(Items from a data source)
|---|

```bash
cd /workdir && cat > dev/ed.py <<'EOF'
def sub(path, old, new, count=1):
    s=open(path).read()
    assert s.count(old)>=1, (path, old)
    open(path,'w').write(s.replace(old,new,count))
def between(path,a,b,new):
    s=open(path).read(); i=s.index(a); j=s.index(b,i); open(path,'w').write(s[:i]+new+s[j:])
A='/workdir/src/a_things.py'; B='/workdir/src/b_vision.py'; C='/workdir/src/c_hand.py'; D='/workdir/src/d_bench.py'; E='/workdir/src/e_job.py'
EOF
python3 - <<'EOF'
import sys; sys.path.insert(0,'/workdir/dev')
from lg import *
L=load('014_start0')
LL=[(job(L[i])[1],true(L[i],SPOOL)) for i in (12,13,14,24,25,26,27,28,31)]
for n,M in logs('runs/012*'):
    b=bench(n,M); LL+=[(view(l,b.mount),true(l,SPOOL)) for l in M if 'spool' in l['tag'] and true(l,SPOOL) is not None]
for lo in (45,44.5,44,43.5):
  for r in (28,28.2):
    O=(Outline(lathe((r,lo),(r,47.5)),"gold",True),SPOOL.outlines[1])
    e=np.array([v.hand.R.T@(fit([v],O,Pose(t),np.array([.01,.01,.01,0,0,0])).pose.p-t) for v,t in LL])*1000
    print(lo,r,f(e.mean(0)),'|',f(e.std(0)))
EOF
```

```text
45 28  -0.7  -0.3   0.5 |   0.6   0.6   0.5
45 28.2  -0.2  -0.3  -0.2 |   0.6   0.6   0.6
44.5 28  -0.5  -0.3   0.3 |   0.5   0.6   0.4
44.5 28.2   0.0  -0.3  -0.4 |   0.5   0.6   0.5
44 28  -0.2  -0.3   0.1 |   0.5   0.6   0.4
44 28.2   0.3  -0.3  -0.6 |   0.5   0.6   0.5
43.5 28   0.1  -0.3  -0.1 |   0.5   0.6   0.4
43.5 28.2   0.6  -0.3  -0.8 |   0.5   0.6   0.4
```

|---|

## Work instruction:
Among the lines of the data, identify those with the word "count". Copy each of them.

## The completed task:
def sub(path, old, new, count=1):
    assert s.count(old)>=1, (path, old)
    open(path,'w').write(s.replace(old,new,count))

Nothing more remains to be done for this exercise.